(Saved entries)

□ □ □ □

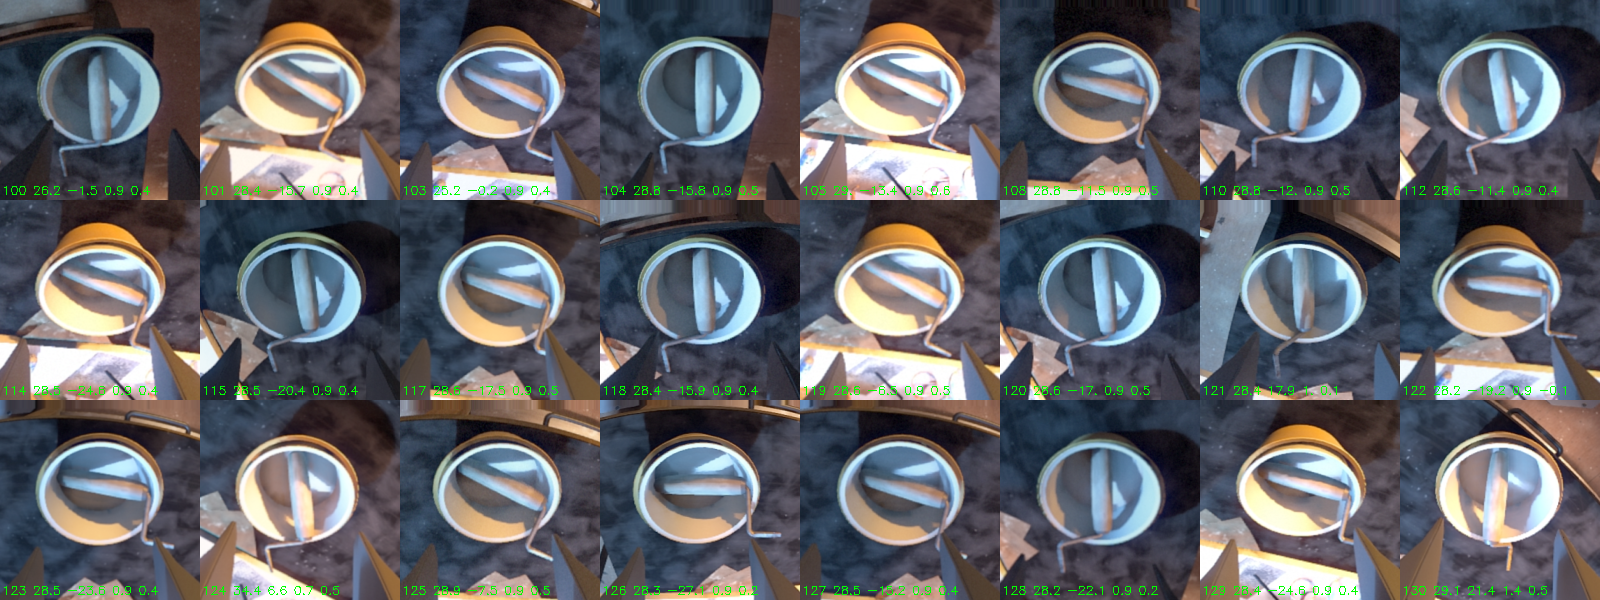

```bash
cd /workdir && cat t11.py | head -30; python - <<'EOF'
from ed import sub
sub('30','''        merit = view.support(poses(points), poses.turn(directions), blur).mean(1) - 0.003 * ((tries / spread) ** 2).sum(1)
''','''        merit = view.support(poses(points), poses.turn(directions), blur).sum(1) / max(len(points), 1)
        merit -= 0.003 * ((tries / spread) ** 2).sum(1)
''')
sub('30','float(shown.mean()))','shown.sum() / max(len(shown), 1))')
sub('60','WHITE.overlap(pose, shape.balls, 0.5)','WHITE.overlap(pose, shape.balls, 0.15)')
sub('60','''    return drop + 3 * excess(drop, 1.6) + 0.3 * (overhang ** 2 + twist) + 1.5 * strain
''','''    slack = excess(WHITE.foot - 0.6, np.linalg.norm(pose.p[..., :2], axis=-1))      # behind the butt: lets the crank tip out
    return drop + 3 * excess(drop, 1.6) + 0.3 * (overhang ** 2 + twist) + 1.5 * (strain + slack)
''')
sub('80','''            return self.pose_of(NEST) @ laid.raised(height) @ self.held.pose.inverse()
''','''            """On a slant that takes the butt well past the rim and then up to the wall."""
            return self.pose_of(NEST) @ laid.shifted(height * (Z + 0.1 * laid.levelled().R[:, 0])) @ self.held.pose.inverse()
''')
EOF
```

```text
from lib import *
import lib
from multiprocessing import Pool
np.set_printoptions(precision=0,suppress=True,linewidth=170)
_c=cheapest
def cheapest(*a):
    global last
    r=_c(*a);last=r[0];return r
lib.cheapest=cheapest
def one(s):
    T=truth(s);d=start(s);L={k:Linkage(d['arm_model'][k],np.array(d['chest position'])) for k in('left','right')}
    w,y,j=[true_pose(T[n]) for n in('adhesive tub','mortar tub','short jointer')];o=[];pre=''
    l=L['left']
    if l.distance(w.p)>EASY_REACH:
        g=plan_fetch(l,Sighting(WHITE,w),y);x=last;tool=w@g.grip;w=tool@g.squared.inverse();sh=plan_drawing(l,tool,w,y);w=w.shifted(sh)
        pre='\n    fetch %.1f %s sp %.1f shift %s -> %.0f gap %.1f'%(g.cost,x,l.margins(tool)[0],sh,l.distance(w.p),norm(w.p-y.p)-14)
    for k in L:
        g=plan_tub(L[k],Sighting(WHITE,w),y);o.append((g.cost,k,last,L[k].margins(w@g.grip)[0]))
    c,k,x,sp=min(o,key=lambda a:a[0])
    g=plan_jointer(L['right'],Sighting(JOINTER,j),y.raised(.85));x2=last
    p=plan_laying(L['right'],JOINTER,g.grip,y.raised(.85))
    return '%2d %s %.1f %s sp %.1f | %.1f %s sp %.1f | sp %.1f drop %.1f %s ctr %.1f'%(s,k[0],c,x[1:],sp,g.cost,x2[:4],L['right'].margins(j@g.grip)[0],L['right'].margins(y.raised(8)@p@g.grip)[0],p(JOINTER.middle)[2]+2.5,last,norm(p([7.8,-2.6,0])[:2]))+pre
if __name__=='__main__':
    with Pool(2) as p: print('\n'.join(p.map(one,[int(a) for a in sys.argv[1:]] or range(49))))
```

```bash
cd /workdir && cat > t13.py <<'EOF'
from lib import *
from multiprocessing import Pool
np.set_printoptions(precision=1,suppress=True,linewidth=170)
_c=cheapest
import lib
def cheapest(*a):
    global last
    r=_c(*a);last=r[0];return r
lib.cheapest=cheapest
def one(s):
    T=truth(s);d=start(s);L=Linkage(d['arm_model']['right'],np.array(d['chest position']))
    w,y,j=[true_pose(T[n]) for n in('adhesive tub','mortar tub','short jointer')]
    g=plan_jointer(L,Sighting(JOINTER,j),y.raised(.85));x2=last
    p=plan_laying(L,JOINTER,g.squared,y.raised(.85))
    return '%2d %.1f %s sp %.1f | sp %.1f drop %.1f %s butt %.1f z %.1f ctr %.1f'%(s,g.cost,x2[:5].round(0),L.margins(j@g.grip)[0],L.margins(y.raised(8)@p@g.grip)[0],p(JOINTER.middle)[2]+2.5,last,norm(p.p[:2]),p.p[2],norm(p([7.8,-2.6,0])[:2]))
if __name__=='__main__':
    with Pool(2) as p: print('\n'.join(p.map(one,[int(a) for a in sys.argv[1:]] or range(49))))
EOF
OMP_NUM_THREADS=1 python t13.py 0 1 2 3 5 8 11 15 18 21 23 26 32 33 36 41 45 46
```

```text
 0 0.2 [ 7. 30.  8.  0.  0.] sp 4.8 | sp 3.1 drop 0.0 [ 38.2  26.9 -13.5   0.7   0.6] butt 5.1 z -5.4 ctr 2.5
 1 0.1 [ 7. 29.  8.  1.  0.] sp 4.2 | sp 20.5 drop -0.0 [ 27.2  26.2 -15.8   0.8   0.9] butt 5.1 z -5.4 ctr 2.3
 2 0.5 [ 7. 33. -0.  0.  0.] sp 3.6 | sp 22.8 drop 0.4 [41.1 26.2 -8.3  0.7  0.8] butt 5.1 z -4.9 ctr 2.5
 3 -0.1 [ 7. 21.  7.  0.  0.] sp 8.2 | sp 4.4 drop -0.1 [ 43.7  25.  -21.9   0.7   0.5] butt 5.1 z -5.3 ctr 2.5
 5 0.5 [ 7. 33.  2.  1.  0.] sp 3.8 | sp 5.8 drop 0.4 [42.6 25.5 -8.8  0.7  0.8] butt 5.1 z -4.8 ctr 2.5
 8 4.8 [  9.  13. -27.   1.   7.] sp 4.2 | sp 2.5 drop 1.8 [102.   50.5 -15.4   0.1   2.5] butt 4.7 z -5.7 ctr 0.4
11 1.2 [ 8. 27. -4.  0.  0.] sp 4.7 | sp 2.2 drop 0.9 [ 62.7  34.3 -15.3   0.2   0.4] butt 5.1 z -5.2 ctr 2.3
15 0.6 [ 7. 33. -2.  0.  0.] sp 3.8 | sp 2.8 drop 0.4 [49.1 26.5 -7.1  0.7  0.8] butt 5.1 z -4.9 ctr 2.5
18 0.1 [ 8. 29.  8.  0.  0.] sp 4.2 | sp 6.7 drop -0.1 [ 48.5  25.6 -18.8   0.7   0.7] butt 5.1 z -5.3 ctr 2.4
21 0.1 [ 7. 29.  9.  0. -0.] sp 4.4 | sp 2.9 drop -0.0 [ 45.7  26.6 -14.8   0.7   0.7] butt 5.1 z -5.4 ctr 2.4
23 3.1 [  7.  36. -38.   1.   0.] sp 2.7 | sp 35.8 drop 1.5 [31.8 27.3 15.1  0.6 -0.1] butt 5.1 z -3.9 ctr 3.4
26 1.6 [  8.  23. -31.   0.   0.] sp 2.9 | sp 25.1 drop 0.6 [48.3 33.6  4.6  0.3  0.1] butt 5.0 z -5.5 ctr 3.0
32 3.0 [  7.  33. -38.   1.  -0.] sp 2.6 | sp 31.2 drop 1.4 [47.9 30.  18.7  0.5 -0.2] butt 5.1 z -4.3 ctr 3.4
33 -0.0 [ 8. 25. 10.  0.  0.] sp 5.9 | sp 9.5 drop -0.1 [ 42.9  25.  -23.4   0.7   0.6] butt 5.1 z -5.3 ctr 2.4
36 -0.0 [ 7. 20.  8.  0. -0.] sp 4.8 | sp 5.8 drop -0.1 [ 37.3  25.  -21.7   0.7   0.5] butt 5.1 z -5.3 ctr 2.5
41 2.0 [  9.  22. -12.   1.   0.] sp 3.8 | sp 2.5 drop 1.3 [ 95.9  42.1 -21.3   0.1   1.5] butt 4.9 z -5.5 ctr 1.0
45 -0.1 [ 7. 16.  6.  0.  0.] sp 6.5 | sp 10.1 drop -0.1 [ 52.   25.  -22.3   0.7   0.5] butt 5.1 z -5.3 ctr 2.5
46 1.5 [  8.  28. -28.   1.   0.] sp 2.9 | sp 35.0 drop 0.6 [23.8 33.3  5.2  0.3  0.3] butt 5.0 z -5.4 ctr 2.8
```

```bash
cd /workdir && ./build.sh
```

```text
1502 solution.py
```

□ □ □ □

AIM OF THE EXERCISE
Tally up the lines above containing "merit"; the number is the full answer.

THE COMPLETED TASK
3